Hailed by some as the quintessential American indie band, they are often considered one of the first American modern rock bands to achieve a degree of success without the support of a major label.
Pavement's most obvious influence during this time was English rock band The Fall, although Kannberg stated in a 1992 interview that he preferred The Replacements to The Fall. The Fall's primary member, Mark E. Smith, would often angrily claim through the years that Pavement was a "rip-off" of his band and that they didn't "have an original idea in their heads". However, some of the other members of The Fall actually enjoyed Pavement.
Around 1992 Pavement became a full-time band, with the addition of bassist Mark Ibold - who had been one of the band's first fans - and extra percussionist Bob Nastanovich (a fellow museum security guard along with Malkmus and David Berman) to help Young keep time. Their debut album, Slanted and Enchanted, was released commercially in 1992 after being circulated among critics and tastemakers for nearly a year, and became an instant indie classic. Though the percussive influence of The Fall was still pervasive (as was that of English post punks the Swell Maps), many of the songs also exhibited a strong sense of melody. The following year, the band released the EP Watery, Domestic, which represented a balance between their earlier and later styles.
With an improved recording quality and more original songwriting, they released Crooked Rain, Crooked Rain in 1994. The record was far more indebted to the classic rock tradition than their more obscure debut. The single "Cut Your Hair" was the band's closest brush with the mainstream, and briefly enjoyed airplay on alternative rock radio and MTV.
Another single, "Range Life", was infamous chiefly for lyrics that criticized alt-rock superstars The Smashing Pumpkins and the Stone Temple Pilots. Malkmus has insisted over the years that the line is meant to be light-hearted and timely, sung from the point of view of the aging hippie character in the song - later live versions of the track had the singer substituting "The Spice Girls", "The Counting Crows", or countless others for "Stone Temple Pilots". Smashing Pumpkins leader Billy Corgan, apparently not grasping Malkmus' sarcasm, threatened to drop his band from their slot headlining the 1994 Lollapalooza Festival if Pavement was allowed to play. Corgan and Malkmus would trade barbs through the press for several years after.

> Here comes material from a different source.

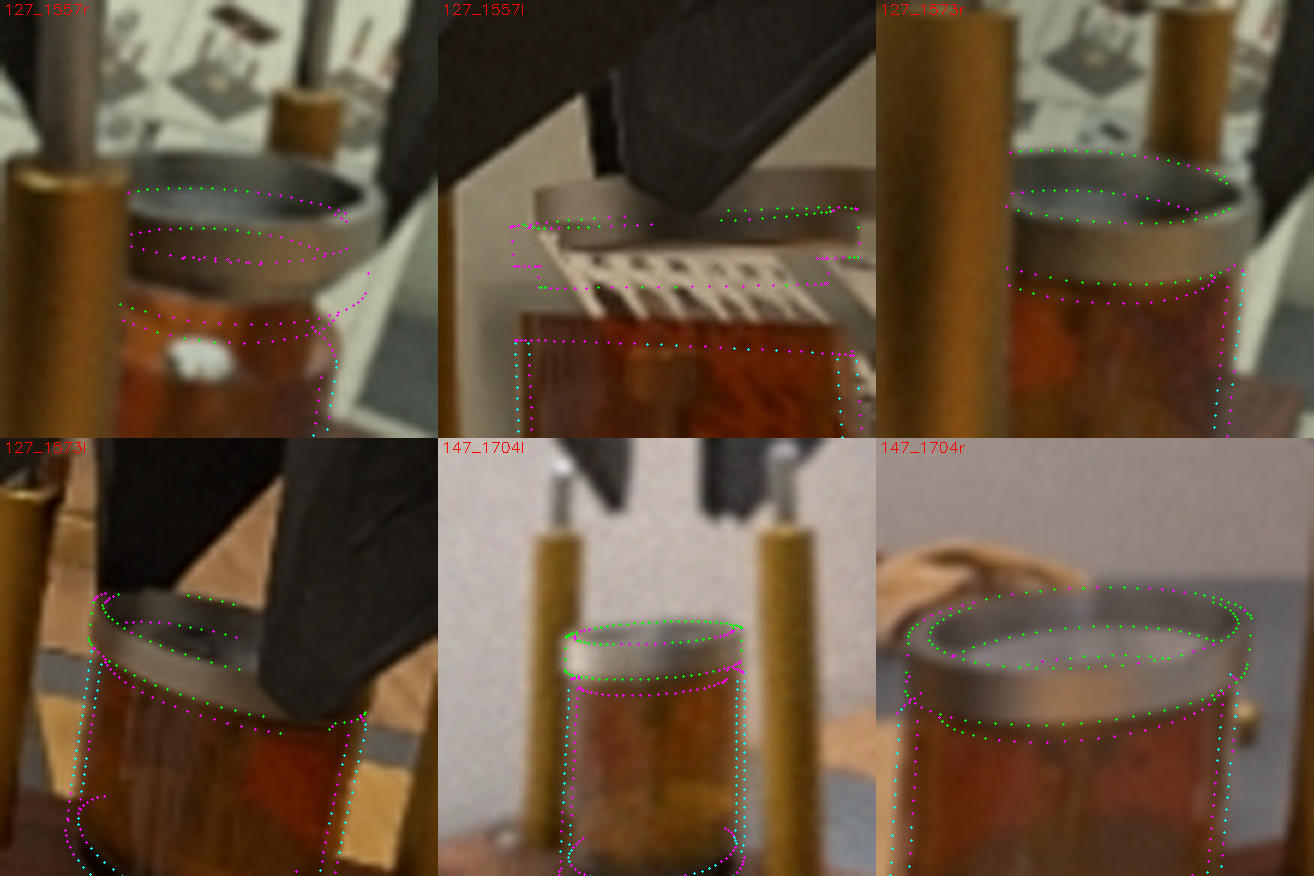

Wowee Zowee was followed up by the EP Pacific Trim, which was recorded with only Malkmus and drummers Nastanovich and Steve West. Their studio time was originally reserved for a Silver Jews recording, but frontman David Berman walked out in frustration and the trio decided not to waste prepaid recording time.
1997's Brighten the Corners, a shorter, mellower and more conventional record than the previous album, was produced by Mitch Easter. It contained two of the band's best known singles in "Stereo" and "Shady Lane". It was the only Pavement album to include a lyric sheet and sold better than its predecessors. It was at about this time that the band started to fragment, with its members focusing more on other musical projects or on raising families.
The band originally planned to self-produce Terror Twilight, renting out Jackpot! Studios in Portland, Oregon. The group stalled though, with Malkmus, Ibold, Nastanovich and (Jackpot! employee and future Jicks bassist) Joanna Bolme usually opting to play Scrabble over getting any sort of work accomplished. Kannberg was especially frustrated over the sessions, particularly at Malkmus' refusal to include any of Kannberg's songs on the album -- fan-favorite "For Sale: The Preston School of Industry" and one other song penned by the guitarist were briefly worked on during the sessions, but eventually abandoned. At the end of the initial two week session, very little had been accomplished and it was decided that a producer should be brought in to assist them.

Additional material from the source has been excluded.